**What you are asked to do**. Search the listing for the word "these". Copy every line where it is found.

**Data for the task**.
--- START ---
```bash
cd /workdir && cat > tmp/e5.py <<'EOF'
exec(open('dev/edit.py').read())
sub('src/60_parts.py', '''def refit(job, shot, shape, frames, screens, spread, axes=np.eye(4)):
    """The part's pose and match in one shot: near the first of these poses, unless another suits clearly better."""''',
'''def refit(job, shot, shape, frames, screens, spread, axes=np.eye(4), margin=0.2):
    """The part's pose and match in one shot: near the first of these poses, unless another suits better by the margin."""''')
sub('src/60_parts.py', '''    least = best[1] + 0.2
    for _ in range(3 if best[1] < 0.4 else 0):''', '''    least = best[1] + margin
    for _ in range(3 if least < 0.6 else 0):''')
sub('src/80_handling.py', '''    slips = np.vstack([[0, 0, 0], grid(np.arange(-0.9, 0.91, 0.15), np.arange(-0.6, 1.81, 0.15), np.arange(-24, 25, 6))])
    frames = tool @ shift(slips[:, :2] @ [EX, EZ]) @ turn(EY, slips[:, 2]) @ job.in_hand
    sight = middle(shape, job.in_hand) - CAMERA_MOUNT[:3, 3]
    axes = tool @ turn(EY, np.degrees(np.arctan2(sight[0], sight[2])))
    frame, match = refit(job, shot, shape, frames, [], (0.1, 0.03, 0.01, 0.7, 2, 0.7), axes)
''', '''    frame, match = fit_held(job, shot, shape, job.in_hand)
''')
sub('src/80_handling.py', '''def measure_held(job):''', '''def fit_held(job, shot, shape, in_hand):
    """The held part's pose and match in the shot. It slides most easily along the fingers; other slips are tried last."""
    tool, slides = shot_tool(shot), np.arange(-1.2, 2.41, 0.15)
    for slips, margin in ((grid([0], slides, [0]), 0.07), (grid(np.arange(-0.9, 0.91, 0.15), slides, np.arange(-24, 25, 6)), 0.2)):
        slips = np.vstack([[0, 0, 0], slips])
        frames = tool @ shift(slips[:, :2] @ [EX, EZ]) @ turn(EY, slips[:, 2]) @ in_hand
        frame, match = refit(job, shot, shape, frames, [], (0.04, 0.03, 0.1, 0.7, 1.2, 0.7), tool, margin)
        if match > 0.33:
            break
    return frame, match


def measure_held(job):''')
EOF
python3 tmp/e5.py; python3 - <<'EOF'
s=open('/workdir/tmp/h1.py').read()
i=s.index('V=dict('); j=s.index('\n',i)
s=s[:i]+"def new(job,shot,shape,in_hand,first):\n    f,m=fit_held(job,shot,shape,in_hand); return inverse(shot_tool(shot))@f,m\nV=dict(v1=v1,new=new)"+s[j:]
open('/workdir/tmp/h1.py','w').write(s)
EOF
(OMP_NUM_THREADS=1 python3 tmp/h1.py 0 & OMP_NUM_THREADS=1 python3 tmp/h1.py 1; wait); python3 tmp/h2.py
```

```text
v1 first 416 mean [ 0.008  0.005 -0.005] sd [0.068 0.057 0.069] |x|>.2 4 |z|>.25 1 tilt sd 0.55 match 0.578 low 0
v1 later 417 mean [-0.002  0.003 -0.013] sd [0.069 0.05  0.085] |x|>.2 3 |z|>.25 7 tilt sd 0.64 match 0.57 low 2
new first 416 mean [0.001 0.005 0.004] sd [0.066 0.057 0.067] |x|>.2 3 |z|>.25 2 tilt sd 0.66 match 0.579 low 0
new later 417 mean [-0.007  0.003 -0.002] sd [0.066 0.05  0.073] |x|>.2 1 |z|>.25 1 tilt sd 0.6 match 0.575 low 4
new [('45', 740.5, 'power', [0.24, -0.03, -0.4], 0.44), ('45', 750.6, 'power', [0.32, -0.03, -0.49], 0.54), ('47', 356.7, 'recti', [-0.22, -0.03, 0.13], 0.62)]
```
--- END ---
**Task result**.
    """The part's pose and match in one shot: near the first of these poses, unless another suits clearly better."""''',
    """The part's pose and match in one shot: near the first of these poses, unless another suits better by the margin."""''')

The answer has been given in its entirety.